Sólo dejé de oírlo unos días, los que pasé con aquella chica que apareció de pronto en mi vida. Yo, que había abandonado hacía ya tiempo cualquier posibilidad de enamoramiento, incluso de simple sexo, en aquel lugar, de repente me veía reviviendo viejas pasiones y sentimientos adormecidos y hasta olvidados.

Fue tan fugaz como el propio tiempo. Aquella chica pecosa, veinte años casi menor que yo, que apareció de pronto en mi vida y me sacó de mi postración ni siquiera se quedó para asistir a la llegada de un nuevo otoño a la sierra y mucho menos a la del tercer invierno que yo iba a pasar en ella. Se fue en septiembre junto con su madre, como la mayoría de los veraneantes, dejándome de nuevo solo, si es que no lo había estado siempre. Porque aquel amor de verano, aquella pasión fugaz que trastornó del todo mi vida hasta el punto de impedirme trabajar y hasta pensar, no había sido más que eso: una pasión imposible, un espejismo fugaz semejante a los que a veces creamos nosotros mismos para poder seguir subsistiendo. Lo cual no me impidió sucumbir a él con el entusiasmo de un adolescente y con la entrega de un necesitado. Yo, que me creía ya a salvo de todo, excepto de mi pasión por la propia vida. Pero uno, a lo que se ve, nunca está a salvo de nada. Uno cree que es muy fuerte o que está ya curtido por dentro como una piel de tambor y, de pronto, aparece una mujer y te trasforma de arriba abajo. En mí caso, aquella vez, ni siquiera fue una mujer. Fue una muchacha de veinte años (veintidós, exageró, sin duda por vanidad) que apareció de pronto en mi casa para ver qué era lo que yo hacía. Según me dijo ella misma, estudiaba Bellas Artes en Madrid, ciudad en la que vivía desde que se trasladó a España desde Argentina junto a su madre, hacía ya muchos años. Estaban en Miraflores, en una urbanización nueva, pasando el mes de agosto, como tantos y tantos madrileños.

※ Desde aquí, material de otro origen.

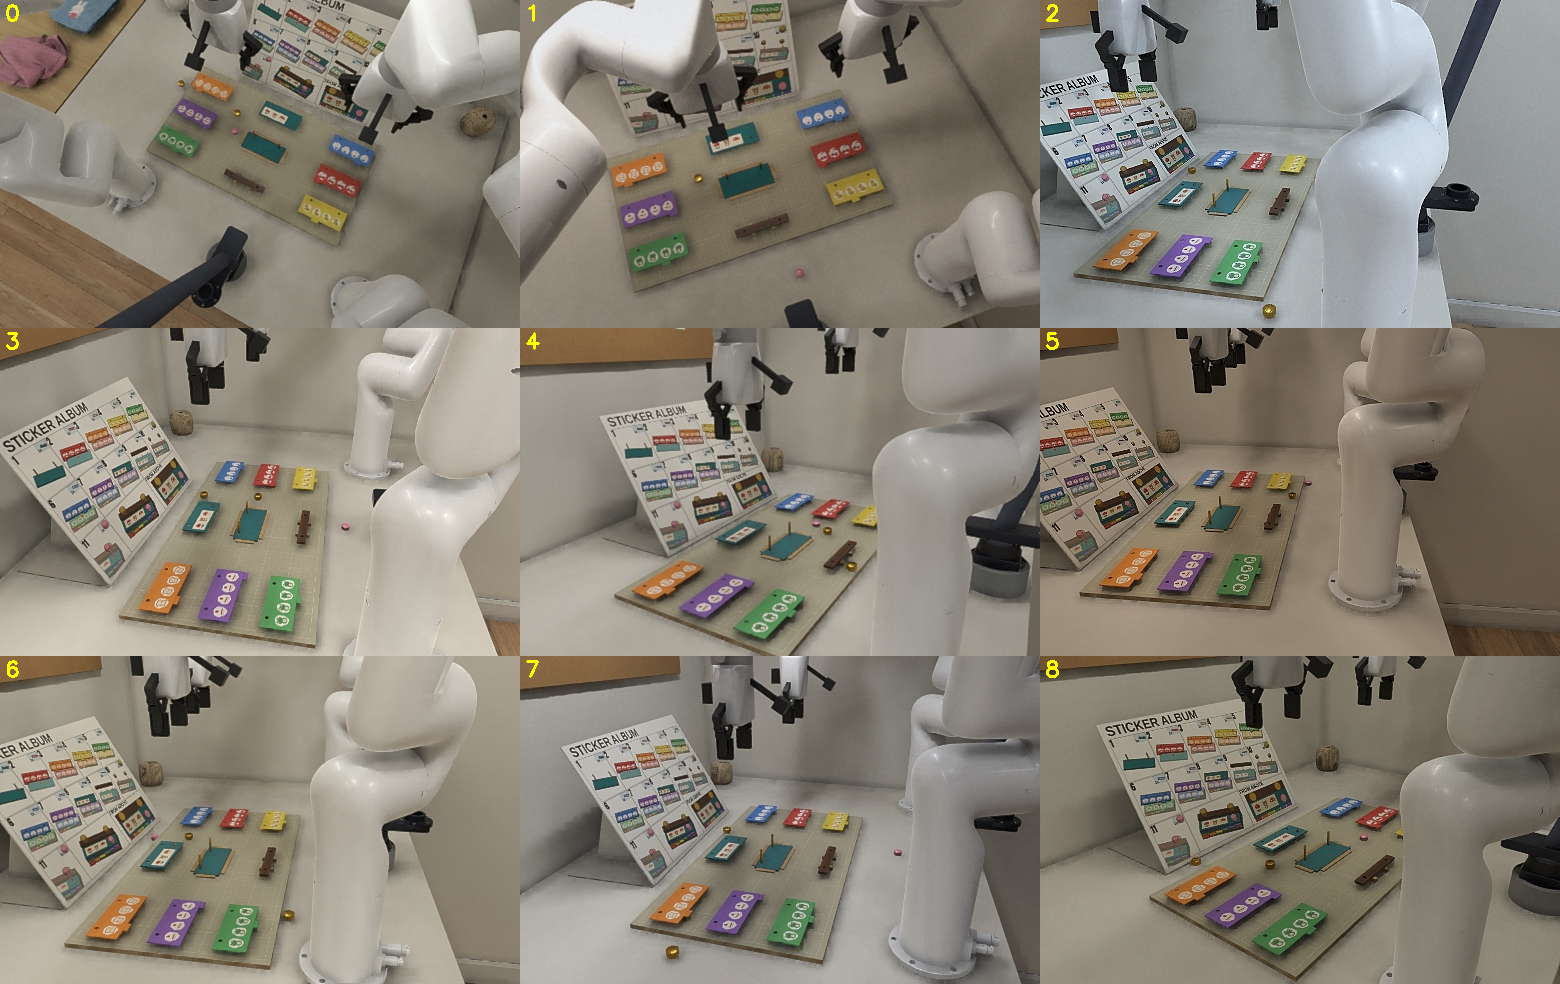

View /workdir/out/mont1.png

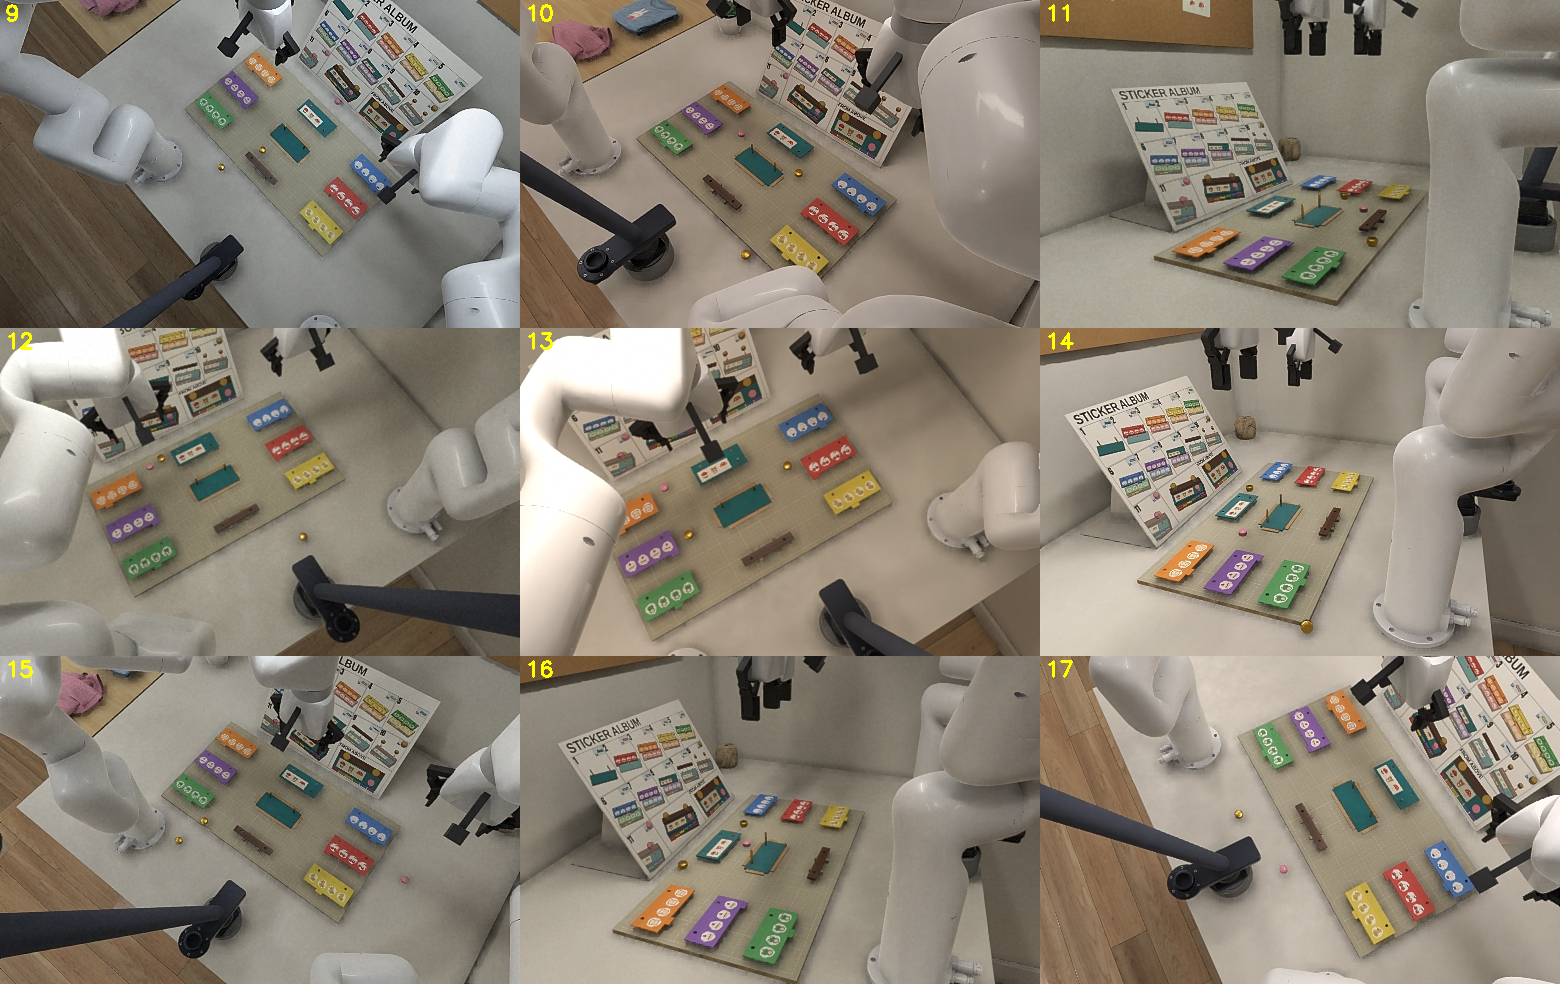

Me impresionó su espontaneidad. Desde el primer momento me deslumbró por su simpatía, pero, sobre todo, por su espontaneidad. Era la primera vez que alguien llamaba a mi puerta para interesarse por lo que yo pintaba. Y lo hacía sin dar muchas vueltas: presentándose en mi casa una mañana por sorpresa y entrando al ver que nadie le respondía. Yo estaba arriba, en la galería, con la música a todo volumen, concentrado en lo que estuviera haciendo, y no oí sus llamadas, entre otras cosas porque nadie solía llamar a mi puerta nunca. Así que, cuando la vi, subiendo ya la escalera que conducía a la galería, me quedé desconcertado y halagado al mismo tiempo. ¿Quién era aquella muchacha, tan bella, por otra parte, que se atrevía a entrar en mi casa sin presentarse ni llamar antes?